МАЛЕНЬКАЯ КНИГА, БОЛЬШАЯ КНИГА
Мои сознательные воспоминания о детстве начинаются примерно с двух лет. До четырех лет я был здоровым и упитанным, как поросенок. В четыре года мама начала учить меня иероглифам, написанным в клетках для прописей, а бабушка, ее мать, кормила меня сладостями. Когда я выучил шесть сотен иероглифов, у меня завелись глисты, отчего я стал болезненно бледным и худым. Единственное, что я мог есть, — это куриная печень, приготовленная на пару с лекарственными травами. В ту пору я уже вместе с двумя старшими сестрами ходил на дом к учительнице для девочек. Поскольку она была наша родственница, а я был совсем мал, я тратил меньше времени на обучение за партой, чем на то, чтобы сидеть у нее на коленях и играть.

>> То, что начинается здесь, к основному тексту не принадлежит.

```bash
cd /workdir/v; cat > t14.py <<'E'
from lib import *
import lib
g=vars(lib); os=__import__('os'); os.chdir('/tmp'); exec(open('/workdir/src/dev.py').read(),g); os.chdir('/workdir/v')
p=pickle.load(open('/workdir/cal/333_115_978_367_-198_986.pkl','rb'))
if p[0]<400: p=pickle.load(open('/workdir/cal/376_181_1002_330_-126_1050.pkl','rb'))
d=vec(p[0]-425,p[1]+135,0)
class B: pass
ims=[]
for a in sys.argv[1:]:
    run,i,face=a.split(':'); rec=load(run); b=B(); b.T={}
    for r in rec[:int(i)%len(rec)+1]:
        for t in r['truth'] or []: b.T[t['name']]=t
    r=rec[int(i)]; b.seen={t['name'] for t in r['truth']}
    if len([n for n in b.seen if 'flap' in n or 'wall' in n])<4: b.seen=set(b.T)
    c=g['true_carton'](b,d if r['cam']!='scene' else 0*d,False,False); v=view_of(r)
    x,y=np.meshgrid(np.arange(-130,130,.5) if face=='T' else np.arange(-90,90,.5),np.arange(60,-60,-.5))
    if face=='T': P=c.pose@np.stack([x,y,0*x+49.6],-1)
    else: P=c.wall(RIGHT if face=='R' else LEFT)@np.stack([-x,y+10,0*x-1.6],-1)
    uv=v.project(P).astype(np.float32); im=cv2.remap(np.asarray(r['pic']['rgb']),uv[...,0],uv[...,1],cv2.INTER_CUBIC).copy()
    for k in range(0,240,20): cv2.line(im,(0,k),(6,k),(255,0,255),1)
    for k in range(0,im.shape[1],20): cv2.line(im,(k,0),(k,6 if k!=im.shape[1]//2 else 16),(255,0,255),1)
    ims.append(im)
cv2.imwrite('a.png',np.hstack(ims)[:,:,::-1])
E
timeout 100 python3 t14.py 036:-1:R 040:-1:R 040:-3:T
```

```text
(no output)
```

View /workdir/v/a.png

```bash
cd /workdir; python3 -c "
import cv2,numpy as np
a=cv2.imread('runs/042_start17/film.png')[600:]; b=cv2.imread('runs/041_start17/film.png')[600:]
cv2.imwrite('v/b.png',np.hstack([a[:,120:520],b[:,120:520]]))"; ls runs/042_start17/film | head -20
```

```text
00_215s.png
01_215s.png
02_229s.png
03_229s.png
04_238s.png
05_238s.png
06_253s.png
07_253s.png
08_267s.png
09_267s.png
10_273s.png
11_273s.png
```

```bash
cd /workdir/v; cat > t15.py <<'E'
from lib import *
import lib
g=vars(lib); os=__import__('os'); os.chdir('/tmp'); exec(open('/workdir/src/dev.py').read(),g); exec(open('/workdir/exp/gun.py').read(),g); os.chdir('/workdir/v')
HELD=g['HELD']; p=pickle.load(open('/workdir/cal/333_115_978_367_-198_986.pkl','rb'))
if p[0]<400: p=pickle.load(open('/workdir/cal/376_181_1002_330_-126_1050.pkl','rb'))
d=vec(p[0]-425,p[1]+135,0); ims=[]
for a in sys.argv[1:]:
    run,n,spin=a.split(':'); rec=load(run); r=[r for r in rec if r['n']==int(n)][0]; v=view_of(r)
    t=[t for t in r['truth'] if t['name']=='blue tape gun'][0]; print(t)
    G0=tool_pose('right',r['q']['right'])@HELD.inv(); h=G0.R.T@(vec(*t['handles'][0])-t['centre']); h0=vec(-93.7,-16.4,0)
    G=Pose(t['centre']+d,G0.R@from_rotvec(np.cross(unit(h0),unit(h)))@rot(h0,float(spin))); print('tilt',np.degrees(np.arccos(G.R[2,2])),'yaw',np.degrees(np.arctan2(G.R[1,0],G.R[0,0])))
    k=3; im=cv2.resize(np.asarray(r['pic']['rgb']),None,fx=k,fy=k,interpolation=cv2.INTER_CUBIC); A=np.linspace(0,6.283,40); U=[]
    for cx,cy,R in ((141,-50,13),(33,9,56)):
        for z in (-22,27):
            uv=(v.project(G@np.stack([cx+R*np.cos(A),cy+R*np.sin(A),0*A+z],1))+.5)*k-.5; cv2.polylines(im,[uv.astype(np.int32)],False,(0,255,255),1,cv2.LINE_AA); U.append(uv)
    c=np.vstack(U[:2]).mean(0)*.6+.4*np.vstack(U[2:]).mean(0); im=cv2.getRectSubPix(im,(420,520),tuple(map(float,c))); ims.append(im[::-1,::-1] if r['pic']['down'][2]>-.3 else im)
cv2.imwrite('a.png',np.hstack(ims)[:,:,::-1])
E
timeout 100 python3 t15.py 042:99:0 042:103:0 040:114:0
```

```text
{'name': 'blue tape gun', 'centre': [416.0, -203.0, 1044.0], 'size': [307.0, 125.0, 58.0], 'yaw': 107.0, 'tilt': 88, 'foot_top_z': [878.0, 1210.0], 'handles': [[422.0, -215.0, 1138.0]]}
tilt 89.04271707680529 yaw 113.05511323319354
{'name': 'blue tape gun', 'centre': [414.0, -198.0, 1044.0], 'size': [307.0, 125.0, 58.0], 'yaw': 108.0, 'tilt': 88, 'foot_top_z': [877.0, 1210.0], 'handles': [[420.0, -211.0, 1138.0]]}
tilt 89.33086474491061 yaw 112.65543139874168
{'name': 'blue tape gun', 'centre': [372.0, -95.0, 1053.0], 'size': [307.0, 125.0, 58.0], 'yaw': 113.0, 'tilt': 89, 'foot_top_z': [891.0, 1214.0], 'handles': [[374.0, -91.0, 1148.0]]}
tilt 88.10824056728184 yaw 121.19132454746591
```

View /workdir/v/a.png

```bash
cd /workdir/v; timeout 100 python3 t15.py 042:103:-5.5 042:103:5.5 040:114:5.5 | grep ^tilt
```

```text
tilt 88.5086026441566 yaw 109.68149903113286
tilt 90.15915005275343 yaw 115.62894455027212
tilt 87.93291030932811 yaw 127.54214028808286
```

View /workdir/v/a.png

Когда мне исполнилось шесть лет, а моему младшему брату — два, мы одновременно заболели корью. Это случилось в июне, и мы днем и ночью страдали от невыносимого жара и не могли спать, поскольку лежа начинали кашлять и задыхаться. Взять на руки нас тоже не могли, это причиняло нам сильную боль. Помню, как мы с младшим братом, завернутые в бамбуковые циновки и похожие на блинчики с начинкой, стояли в тенистой прохладной части комнаты. Домашние уже приготовили для нас два маленьких гроба и поставили их на террасе, но к счастью, мы оба поправились. Для моего брата после болезни пригласили няню, крепкую и рослую женщину, мяо по национальности, и она так хорошо ухаживала за ним, что он удивительно быстро окреп. Меня же болезнь совершенно изменила, с тех пор я никогда уже не был здоровяком.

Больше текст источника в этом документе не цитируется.